In deep winter, in the long weeks after the December break, the symptoms are easy to recognize. I walk into a classroom to listless stares and yawns. Students are drooped over their desks, some resting their heads on their arms. A pencil rolls under a desk and nobody goes after it. Eyes are half-closed
, coats are halfway off. There’s no vaccination for it, but in New York public schools it’s as dependable as flu season: the winter doldrums.
Maybe it’s all the indoor recesses, the dark afternoons, the mornings that somehow feel painfully early. Maybe it’s the slushy misery of the weather. Whatever the cause, it can infect us at any age. Our minds feel more sluggish, our bodies more sleepy, and our work or studies a little less exciting. Classrooms that were buzzing with anticipation at my arrival in September are suddenly a very tough crowd, and teachers shoot me apologetic glances as I set up my materials.
As a teacher, it’s tempting to deal with this by getting loud and performative (grab their attention by any means necessary!) But I’ve found that often, what students need is much simpler. They need to get back in touch with the world around them in small, meaningful ways, by waking up their senses one by one. Luckily for me, food education is a wonderful means of checking in with the body and brain.
We usually begin our classes with a guided tasting. I ask students to sit up, roll up their sleeves, take a couple of deep breaths, and notice whether they are hungry or full, tired or antsy. I direct their attention to the plate of ingredients on their tables – sometimes it’s an array of spices, sometimes slices of fresh fruits or vegetables, sometimes a local product like honey or cheese. What colors do they see? Are the ingredients strange or familiar to them? How do they think each will taste? Some faces flicker into smiles of recognition, and some perk up a little with curiosity. When they take a sample of the first ingredient, I ask what it feels like in their hands, what it smells like. Fresh mint usually gets a good reaction – “it smells like summertime!” one kid sighed last week. Kids might notice the smoothness of a greenhouse cherry tomato or the sticky juice of a tangerine. They aren’t allowed to taste yet, and as anticipation builds, they often look to their fellow students to ask in a whisper if they’ve tasted this before, if it’s good. The scent of cumin reminds one student of his mother’s stewed chicken. Another grins with excitement as she gets ready to taste queso fresco; it’s the same cheese her dad puts in his quesadillas.
When they finally take a taste, it’s with full awareness of flavor and texture. Some nibble cautiously, others chomp away with abandon. The tang of fresh lime juice or the heat of chili powder is an unexpected departure from the everyday sensory experience of the classroom.
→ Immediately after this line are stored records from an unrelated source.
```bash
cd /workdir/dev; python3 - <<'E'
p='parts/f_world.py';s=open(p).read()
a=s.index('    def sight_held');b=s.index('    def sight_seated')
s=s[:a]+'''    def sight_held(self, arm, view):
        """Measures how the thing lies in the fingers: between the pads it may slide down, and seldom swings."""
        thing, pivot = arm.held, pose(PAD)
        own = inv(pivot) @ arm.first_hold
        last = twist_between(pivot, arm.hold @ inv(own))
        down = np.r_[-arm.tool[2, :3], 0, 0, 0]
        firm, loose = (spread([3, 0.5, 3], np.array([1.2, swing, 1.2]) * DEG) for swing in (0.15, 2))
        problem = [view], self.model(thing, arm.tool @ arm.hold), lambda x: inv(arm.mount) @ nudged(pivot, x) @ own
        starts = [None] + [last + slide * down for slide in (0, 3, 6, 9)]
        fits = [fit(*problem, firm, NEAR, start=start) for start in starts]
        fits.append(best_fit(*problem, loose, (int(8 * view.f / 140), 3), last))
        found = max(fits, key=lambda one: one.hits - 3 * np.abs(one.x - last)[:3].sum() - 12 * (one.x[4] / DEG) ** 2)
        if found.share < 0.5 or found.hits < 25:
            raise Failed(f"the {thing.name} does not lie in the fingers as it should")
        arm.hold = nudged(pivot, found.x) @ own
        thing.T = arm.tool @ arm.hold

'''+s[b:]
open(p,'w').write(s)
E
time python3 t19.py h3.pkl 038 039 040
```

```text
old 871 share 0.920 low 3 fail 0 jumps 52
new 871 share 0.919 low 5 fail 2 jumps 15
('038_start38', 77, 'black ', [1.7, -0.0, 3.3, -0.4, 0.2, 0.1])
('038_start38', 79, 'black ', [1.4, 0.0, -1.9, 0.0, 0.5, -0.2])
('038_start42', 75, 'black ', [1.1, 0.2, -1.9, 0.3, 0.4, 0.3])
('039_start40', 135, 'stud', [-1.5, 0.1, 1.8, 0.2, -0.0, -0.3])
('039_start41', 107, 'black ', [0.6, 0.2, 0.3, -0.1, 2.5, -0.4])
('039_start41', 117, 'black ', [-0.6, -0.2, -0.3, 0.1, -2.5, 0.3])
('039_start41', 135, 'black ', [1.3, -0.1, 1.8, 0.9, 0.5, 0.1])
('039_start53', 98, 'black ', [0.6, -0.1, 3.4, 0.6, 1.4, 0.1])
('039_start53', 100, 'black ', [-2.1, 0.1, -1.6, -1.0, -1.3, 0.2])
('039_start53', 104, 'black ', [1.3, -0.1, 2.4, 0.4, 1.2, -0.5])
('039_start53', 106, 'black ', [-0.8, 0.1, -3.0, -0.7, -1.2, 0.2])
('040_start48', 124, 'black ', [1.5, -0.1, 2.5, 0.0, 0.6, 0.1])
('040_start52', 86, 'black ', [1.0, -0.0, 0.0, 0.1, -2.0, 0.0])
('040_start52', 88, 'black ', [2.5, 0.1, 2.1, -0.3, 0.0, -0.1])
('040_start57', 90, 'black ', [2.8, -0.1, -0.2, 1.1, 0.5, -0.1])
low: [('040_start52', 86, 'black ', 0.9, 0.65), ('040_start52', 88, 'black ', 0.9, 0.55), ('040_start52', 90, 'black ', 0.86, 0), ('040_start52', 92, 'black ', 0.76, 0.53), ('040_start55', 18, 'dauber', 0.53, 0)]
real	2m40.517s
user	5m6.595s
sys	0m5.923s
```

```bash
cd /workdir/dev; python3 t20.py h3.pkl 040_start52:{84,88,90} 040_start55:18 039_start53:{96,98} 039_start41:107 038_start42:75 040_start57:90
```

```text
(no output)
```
Tasting ingredients has an enlivening effect on the group – whether the reactions are positive or not, there is an immediate buzz of commentary, which I encourage. “I could eat twenty of these!” a second grader cried after popping a cherry tomato into his mouth this week. “This is the worst thing I’ve ever had,” another informed me solemnly after a tiny nibble of sharp New York cheddar. I ask them what it reminds them of, what they would combine it with, whether it would be better cooked or minced or stirred into a sauce. As kids compare opinions and we push them to use “juicy” vocabulary to describe textures, flavors and aromas, the classroom wakes up little by little. It’s hard to feel droopy or listless when your classmate is squealing with delight at a sour lemon or urging you to taste cheese drizzled with a little clover honey.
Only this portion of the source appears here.